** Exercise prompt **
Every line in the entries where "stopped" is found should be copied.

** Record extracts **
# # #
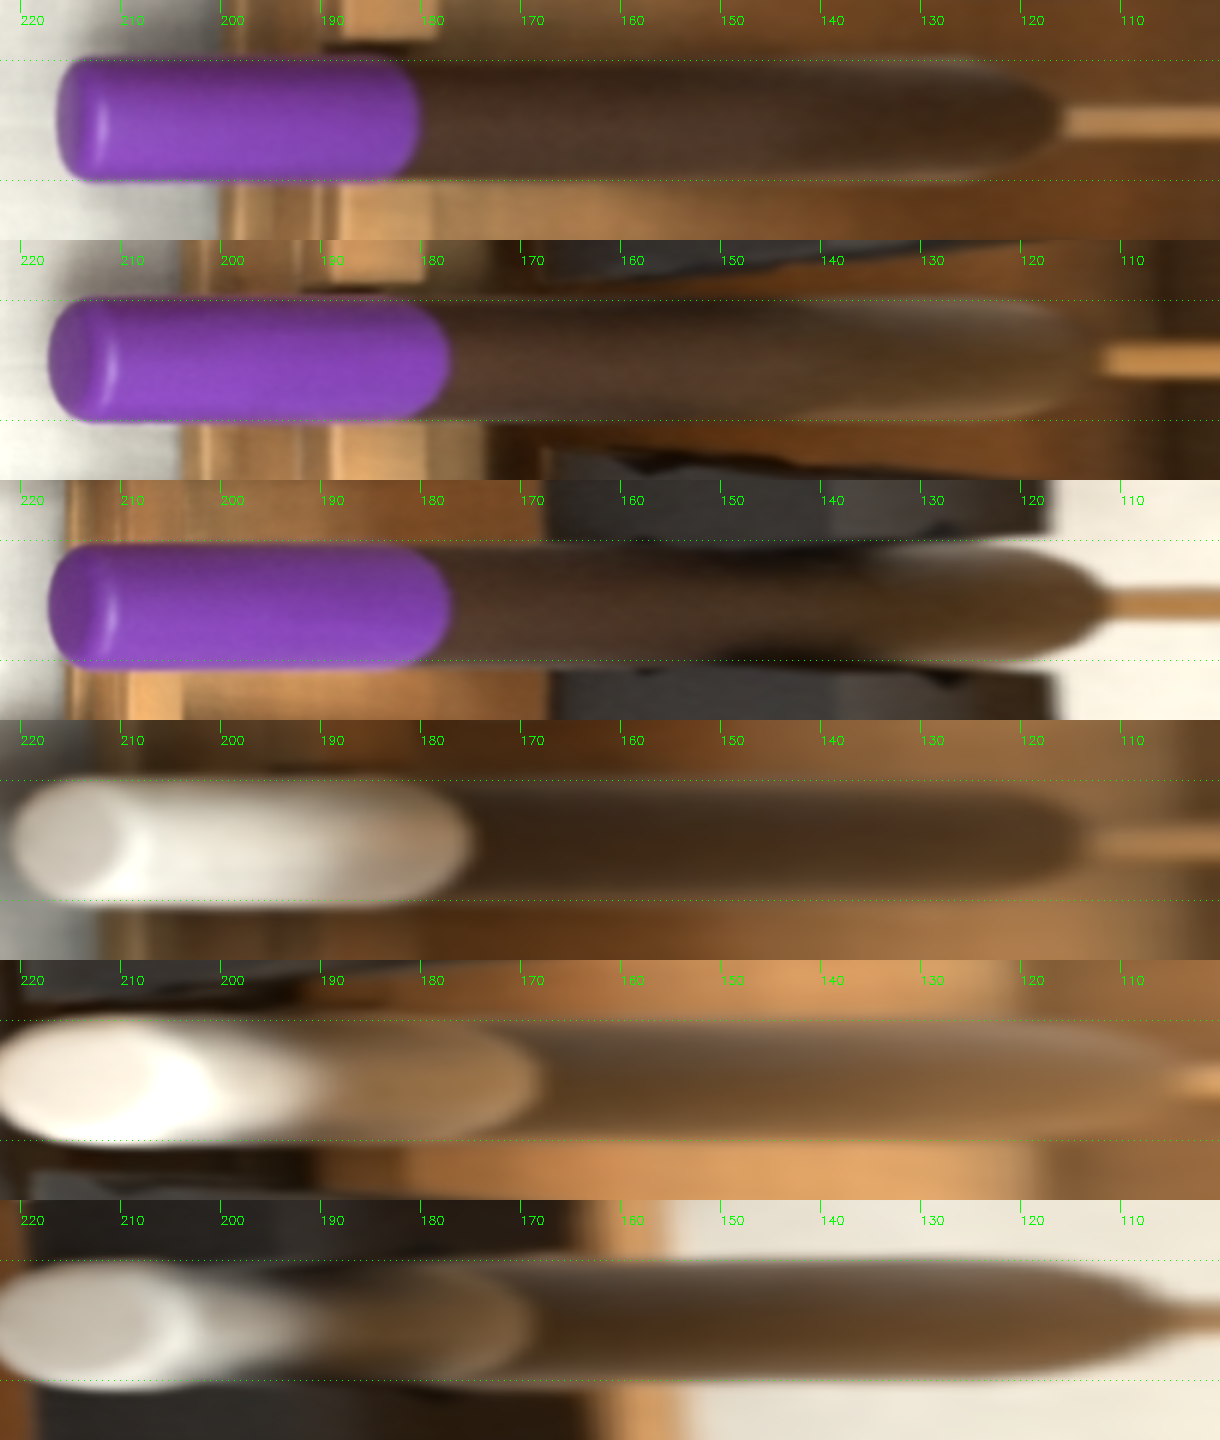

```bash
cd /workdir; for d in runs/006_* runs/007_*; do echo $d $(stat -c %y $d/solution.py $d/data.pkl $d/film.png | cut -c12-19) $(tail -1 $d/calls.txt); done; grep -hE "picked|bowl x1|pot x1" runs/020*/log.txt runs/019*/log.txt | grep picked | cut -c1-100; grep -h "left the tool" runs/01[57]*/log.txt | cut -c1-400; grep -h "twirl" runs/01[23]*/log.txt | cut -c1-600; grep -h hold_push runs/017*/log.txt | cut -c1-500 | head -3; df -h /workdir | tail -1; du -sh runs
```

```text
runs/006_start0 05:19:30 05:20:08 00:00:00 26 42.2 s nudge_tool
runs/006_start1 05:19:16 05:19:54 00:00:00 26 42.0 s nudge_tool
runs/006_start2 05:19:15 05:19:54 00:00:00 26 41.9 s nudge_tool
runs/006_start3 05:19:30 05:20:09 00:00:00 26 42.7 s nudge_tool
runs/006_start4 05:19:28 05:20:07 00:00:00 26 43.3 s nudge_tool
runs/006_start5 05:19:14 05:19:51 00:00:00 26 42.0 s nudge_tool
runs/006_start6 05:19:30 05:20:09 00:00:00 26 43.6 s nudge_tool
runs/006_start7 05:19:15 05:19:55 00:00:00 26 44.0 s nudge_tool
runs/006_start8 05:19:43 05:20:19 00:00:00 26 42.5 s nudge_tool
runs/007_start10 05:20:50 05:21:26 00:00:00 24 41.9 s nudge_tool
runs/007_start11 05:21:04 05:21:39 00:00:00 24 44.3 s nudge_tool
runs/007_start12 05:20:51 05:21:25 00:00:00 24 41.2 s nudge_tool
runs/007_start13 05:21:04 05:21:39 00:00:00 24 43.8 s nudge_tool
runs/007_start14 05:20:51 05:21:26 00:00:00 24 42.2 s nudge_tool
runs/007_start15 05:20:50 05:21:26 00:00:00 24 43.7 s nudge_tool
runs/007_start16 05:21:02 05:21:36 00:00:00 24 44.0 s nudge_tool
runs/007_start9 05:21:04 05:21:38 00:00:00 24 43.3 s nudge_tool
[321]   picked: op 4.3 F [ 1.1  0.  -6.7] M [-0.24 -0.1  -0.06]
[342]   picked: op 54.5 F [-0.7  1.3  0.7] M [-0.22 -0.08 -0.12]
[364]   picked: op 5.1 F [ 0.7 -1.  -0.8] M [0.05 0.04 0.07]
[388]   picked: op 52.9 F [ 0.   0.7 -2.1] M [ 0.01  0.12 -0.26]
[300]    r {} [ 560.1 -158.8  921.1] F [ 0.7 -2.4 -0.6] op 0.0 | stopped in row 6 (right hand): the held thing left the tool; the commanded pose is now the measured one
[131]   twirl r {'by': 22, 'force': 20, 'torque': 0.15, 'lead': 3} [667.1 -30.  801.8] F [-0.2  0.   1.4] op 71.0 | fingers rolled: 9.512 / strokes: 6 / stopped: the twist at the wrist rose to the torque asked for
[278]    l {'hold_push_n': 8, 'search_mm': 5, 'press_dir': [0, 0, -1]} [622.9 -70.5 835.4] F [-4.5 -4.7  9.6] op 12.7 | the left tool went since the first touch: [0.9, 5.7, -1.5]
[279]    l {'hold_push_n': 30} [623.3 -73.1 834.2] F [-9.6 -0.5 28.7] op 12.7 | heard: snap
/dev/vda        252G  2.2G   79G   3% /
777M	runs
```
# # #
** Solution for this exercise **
[300]    r {} [ 560.1 -158.8  921.1] F [ 0.7 -2.4 -0.6] op 0.0 | stopped in row 6 (right hand): the held thing left the tool; the commanded pose is now the measured one
[131]   twirl r {'by': 22, 'force': 20, 'torque': 0.15, 'lead': 3} [667.1 -30.  801.8] F [-0.2  0.   1.4] op 71.0 | fingers rolled: 9.512 / strokes: 6 / stopped: the twist at the wrist rose to the torque asked for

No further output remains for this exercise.